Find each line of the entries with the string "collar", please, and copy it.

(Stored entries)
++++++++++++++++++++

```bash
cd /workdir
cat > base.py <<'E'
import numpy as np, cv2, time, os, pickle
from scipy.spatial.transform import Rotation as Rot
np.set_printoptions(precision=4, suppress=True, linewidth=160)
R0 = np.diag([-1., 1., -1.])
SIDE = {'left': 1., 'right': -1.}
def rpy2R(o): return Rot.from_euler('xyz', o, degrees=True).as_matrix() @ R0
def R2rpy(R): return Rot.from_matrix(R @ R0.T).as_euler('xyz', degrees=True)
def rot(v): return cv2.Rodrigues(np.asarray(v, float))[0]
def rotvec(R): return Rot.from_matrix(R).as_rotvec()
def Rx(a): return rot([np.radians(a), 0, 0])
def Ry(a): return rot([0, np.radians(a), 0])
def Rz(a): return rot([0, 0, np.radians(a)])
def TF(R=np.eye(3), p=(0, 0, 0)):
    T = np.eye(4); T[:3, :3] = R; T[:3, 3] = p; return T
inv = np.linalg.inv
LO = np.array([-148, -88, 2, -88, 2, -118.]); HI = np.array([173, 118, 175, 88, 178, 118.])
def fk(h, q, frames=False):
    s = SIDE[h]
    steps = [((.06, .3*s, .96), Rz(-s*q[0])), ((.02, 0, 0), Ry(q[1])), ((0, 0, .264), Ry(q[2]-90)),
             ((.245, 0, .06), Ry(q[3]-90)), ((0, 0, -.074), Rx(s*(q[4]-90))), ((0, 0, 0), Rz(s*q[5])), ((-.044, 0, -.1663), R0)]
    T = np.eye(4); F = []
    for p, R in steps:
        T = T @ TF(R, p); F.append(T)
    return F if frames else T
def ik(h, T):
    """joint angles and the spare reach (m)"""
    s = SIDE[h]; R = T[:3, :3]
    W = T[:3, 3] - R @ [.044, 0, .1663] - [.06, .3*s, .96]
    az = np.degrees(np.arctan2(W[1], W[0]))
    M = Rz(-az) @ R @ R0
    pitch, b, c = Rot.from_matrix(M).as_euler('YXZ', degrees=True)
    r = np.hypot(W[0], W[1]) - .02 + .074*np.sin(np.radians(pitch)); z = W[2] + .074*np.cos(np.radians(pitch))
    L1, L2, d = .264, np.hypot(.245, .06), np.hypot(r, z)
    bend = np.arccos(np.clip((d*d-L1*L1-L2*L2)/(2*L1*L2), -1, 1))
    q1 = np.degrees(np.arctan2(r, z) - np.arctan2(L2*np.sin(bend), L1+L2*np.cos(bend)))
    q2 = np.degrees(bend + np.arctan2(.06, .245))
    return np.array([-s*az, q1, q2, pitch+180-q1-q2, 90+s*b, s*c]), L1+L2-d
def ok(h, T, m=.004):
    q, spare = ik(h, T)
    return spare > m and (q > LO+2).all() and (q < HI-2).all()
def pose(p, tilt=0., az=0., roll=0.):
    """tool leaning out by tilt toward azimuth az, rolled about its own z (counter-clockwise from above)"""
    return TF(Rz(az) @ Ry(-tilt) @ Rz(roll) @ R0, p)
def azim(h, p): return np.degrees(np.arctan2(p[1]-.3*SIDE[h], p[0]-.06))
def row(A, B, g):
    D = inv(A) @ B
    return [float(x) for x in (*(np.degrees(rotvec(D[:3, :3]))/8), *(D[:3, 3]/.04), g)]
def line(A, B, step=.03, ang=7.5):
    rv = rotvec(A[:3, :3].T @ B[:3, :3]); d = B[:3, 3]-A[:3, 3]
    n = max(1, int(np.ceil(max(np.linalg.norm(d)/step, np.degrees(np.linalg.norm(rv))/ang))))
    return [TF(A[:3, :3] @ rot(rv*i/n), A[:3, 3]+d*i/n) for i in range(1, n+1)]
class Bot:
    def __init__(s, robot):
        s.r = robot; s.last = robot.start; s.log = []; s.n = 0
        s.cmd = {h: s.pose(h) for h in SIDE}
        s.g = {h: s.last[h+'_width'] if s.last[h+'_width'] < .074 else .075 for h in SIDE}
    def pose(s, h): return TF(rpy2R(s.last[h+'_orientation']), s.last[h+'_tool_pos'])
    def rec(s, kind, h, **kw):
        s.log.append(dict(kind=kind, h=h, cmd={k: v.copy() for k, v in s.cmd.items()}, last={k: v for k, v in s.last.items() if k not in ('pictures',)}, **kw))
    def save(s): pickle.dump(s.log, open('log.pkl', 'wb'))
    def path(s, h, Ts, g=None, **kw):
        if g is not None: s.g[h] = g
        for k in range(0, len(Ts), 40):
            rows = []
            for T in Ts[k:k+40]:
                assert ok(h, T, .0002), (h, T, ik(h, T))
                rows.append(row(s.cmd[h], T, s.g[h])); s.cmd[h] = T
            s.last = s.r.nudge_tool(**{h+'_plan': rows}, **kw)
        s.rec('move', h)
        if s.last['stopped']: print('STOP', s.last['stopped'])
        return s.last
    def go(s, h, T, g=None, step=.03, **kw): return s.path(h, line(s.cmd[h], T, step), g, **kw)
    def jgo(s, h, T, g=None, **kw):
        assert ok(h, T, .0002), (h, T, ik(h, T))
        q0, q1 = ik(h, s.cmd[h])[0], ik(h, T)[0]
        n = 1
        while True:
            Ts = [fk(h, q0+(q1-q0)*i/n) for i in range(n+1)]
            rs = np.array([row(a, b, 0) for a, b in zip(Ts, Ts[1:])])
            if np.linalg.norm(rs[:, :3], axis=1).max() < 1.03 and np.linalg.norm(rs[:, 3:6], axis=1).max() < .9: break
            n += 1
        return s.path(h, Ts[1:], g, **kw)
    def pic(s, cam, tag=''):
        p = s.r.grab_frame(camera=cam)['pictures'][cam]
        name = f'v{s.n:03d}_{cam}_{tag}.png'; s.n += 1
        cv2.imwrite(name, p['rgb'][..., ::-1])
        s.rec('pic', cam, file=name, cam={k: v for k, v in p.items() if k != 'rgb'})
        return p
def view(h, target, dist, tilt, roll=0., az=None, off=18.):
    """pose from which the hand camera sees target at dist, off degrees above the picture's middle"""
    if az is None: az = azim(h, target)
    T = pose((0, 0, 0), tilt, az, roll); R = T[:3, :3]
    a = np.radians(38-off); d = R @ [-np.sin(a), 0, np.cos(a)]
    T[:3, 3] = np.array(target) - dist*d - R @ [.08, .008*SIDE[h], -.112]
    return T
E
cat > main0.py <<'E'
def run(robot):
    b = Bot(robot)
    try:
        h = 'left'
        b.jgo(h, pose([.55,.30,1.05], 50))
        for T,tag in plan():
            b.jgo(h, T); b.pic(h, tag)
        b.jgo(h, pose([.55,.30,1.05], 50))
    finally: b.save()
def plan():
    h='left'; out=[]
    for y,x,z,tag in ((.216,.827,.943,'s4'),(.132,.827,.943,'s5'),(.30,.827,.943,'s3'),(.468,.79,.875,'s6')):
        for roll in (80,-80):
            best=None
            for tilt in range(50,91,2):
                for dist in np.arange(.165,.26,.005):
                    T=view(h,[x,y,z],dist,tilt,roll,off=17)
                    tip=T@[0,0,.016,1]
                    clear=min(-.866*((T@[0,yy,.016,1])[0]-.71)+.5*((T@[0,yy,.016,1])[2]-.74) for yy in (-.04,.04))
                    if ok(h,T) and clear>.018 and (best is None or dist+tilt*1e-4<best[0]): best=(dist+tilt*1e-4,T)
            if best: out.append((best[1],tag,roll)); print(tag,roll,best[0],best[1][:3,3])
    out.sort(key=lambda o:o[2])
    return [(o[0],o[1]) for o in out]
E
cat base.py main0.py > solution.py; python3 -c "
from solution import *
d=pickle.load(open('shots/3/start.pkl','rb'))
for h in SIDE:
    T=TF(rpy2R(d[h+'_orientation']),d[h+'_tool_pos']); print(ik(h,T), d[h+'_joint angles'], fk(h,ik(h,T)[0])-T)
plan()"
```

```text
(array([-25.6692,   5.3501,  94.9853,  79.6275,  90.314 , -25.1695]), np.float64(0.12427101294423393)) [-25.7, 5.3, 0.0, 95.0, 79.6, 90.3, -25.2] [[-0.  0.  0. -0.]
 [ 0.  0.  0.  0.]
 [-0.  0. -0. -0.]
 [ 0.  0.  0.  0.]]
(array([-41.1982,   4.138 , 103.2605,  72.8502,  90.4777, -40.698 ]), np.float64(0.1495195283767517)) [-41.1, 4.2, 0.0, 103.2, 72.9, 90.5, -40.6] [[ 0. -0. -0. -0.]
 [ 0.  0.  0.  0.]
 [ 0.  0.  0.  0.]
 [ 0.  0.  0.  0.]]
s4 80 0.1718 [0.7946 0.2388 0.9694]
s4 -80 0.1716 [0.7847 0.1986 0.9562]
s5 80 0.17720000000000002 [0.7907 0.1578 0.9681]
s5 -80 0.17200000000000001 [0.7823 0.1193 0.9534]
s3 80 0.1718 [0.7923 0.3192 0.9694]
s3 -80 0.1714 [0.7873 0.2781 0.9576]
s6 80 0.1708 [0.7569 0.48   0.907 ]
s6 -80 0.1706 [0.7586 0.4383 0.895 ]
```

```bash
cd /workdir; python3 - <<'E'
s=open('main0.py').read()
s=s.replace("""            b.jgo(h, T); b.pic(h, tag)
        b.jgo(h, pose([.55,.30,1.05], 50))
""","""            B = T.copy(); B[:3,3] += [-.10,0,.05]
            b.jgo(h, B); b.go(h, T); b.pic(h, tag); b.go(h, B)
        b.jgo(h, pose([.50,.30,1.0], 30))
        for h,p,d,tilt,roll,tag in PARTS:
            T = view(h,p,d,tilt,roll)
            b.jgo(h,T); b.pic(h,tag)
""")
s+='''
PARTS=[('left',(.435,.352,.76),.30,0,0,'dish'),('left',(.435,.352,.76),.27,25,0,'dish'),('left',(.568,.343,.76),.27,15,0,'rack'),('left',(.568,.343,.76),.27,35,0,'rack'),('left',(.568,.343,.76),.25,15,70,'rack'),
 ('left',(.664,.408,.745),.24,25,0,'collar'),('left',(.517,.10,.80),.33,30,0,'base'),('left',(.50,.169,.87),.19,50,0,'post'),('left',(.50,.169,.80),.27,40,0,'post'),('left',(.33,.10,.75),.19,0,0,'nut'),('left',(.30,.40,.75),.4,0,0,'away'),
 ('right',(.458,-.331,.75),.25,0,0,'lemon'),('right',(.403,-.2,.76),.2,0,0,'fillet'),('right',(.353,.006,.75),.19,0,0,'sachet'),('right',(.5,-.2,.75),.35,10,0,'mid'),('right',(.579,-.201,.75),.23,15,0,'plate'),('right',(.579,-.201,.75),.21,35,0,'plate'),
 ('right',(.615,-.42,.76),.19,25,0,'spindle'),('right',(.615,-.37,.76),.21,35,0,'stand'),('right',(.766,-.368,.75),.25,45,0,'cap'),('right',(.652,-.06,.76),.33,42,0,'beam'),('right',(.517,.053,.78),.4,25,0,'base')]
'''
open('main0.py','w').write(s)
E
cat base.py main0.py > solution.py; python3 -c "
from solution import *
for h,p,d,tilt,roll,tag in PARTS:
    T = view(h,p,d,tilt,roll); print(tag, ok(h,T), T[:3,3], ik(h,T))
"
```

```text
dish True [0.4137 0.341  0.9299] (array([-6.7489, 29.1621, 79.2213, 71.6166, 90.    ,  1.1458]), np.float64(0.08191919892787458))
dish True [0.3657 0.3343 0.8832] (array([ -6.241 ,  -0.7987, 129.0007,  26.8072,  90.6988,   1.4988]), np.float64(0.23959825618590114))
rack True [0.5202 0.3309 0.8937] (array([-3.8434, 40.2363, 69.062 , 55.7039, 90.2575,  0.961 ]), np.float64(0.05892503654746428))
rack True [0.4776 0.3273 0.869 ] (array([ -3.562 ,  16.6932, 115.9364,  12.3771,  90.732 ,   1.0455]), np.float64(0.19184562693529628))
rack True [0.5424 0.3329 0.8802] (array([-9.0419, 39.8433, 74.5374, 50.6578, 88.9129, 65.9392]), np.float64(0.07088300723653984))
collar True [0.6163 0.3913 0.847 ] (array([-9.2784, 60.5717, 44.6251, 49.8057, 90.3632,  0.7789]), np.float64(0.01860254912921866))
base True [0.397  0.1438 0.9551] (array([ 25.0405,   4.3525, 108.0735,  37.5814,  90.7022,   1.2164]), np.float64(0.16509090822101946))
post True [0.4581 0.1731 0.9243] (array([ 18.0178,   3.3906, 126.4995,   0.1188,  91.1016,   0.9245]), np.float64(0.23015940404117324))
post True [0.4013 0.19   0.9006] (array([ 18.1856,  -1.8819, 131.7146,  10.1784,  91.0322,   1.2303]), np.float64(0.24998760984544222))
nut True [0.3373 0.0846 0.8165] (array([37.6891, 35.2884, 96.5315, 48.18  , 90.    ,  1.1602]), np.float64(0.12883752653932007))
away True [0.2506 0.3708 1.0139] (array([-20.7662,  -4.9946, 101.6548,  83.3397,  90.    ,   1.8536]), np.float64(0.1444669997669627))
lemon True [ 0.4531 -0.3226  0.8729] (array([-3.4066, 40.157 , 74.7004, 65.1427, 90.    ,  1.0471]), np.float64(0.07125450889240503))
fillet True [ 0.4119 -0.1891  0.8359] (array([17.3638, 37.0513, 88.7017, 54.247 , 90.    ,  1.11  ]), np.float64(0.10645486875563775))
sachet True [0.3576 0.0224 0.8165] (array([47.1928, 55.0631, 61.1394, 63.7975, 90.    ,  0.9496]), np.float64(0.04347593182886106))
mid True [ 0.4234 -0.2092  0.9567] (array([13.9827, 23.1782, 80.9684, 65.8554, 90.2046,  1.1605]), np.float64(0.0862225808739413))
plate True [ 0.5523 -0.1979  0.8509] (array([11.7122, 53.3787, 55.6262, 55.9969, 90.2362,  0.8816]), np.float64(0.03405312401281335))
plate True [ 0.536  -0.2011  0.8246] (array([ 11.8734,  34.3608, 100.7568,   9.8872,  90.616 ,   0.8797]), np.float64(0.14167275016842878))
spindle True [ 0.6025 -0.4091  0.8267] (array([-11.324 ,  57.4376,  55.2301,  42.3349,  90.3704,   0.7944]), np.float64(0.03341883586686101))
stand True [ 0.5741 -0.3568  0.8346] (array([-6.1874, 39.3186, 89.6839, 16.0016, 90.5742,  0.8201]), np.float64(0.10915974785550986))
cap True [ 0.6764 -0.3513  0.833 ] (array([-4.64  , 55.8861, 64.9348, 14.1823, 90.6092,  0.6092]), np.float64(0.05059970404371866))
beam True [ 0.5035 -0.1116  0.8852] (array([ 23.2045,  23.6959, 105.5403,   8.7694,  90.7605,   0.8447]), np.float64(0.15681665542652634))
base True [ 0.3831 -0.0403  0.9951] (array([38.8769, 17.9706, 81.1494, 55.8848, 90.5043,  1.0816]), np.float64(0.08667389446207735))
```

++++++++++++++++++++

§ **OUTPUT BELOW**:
 ('left',(.664,.408,.745),.24,25,0,'collar'),('left',(.517,.10,.80),.33,30,0,'base'),('left',(.50,.169,.87),.19,50,0,'post'),('left',(.50,.169,.80),.27,40,0,'post'),('left',(.33,.10,.75),.19,0,0,'nut'),('left',(.30,.40,.75),.4,0,0,'away'),
collar True [0.6163 0.3913 0.847 ] (array([-9.2784, 60.5717, 44.6251, 49.8057, 90.3632,  0.7789]), np.float64(0.01860254912921866))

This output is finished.